Hemos de recordar, especialmente, las palabras con las que el evangelio de San Lucas terminaba la escena de la Natividad del Señor: “María guardaba todas estas cosas ponderándolas en su corazón” (Lc 2, 19). María gozaba viendo como todos grandes y pequeños, pobres y ricos, adoraban y amaban al Niño y ella meditaba en su sabiduría maternal que ese Niño cambiaría la historia de la humanidad para siempre. También nosotros necesitamos volver a repensar nuestras raíces cristianas y, los que lo hemos recibido, nuestro bautismo que nos hizo, como dice el catecismo: “hijos de Dios y herederos de su gloria”.
En efecto, san Juan Pablo II en la Exhortación apostólica “Tertio Milenio adveniente” (n. 2), explicaba que la historia del mundo se dividía realmente en dos. Antes de la venida de Jesucristo en cuerpo y alma a la tierra, la historia de los hombres era buscar a Dios a tientas. Después de la venida de Jesucristo en la encarnación y en la natividad, la historia de los hombres es la historia de la búsqueda que Jesucristo realiza de cada uno de nosotros.
De hecho, san Pablo resumía la historia de la salvación de cada uno de los hombres afirmando que “Dios quiere que todos los hombres se salven y lleguen al conocimiento de la verdad” (1 Tim 2, 3-4).
Efectivamente, en esos días en muchos lugares del mundo, en las tiendas, en los hogares, en plazas públicas, por todas partes podremos contemplar “el portal de belén” y detenernos a mirar la sonrisa del niño Dios y su reflejo en las sonrisas de todos los niños y de todos los hombres y mujeres de buena voluntad. Esa esperanza de que Dios nos busca, nos sostiene, nos perdona misericordiosamente y siempre sigue llamándonos al amor de Dios y al amor a los demás, harán que esa esperanza renazca siempre en la humanidad.

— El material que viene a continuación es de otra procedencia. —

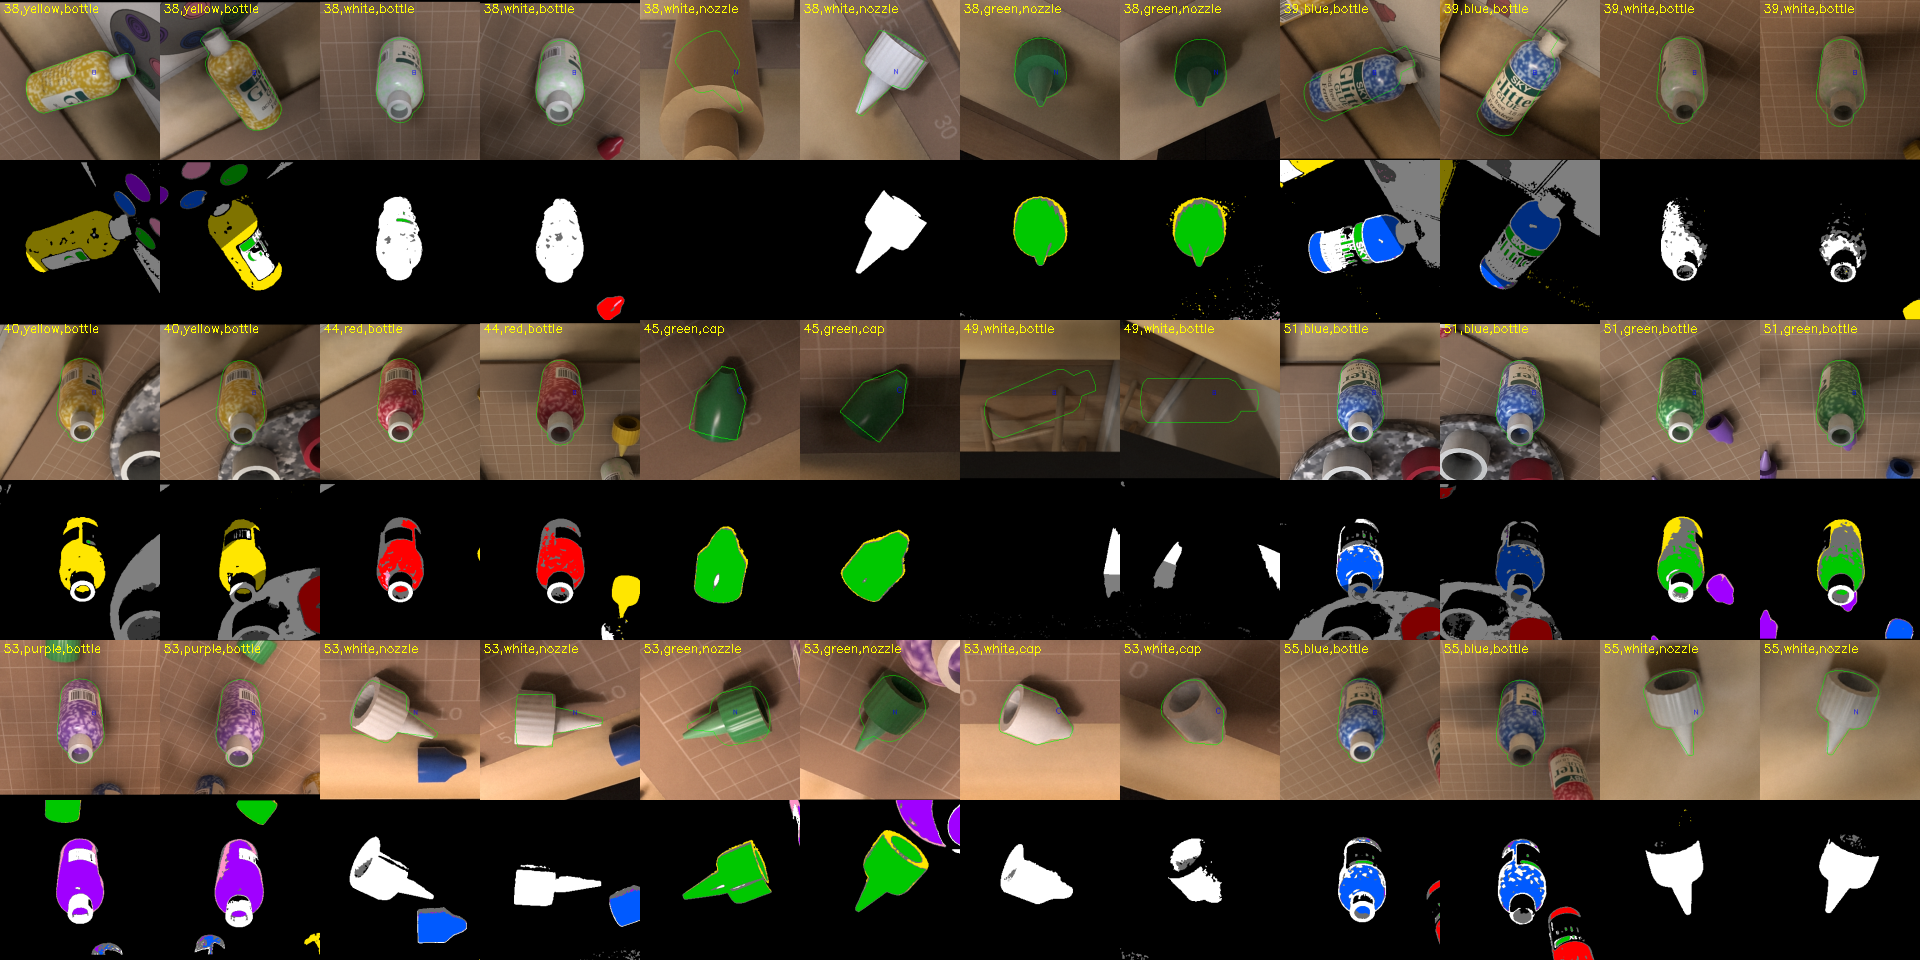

Cuando tuvo lugar la terrible ruptura luterana en el siglo XVI y su atomización en sectas distribuidas por toda Europa, se fueron complementando dos tradiciones de la navidad: los árboles con los belenes, los Reyes Magos y Santa Claus o san Nicolás. Es decir, la alegría de la encarnación y la expansión de la caridad.
Es bonito que el ecumenismo se haga realidad cada año por Navidad, pues el mandato de Cristo en la última cena vuelve a reunirnos a todos en el mundo entero, en el único y verdadero pueblo de Dios, el que vive de la caridad a Dios y entre nosotros y a todas las almas de toda clase de lengua, raza o religión: “Este es mi mandamiento: que os améis los unos a los otros como yo os he amado” (Lc 14, 15). Todos nos unimos a amar al mismo Jesucristo.
La tradición de acudir a la Misa con toda la familia para celebrar el día del Nacimiento del Hijo de Dios, se cumple tanto en la misa de medianoche o misa “del gallo”, como en la que se celebra al amanecer, como la de cualquier otra hora del día 25 de diciembre, solsticio de invierno, fijado en el calendario gregoriano y en el civil, ofreciendo una vez más un sacrificio de valor infinito en la Persona de Dios Hijo, por los pecados de todos los hombres de todos los tiempos.
Finalmente, la tradición de llevar regalos al niño Dios se repetirá un año más al entregarnos regalos unos a otros, tanto el día de navidad o sobre todo el de Reyes, recordando a esos sabios de Oriente que acudieron guiados por una estrella a adorar al recién nacido, y teniendo muy presente cómo la Navidad nos recuerda las palabras del Señor: “Porque donde están dos o tres reunidos en mi nombre, yo estaré en medio de ellos” (Mt 18, 20).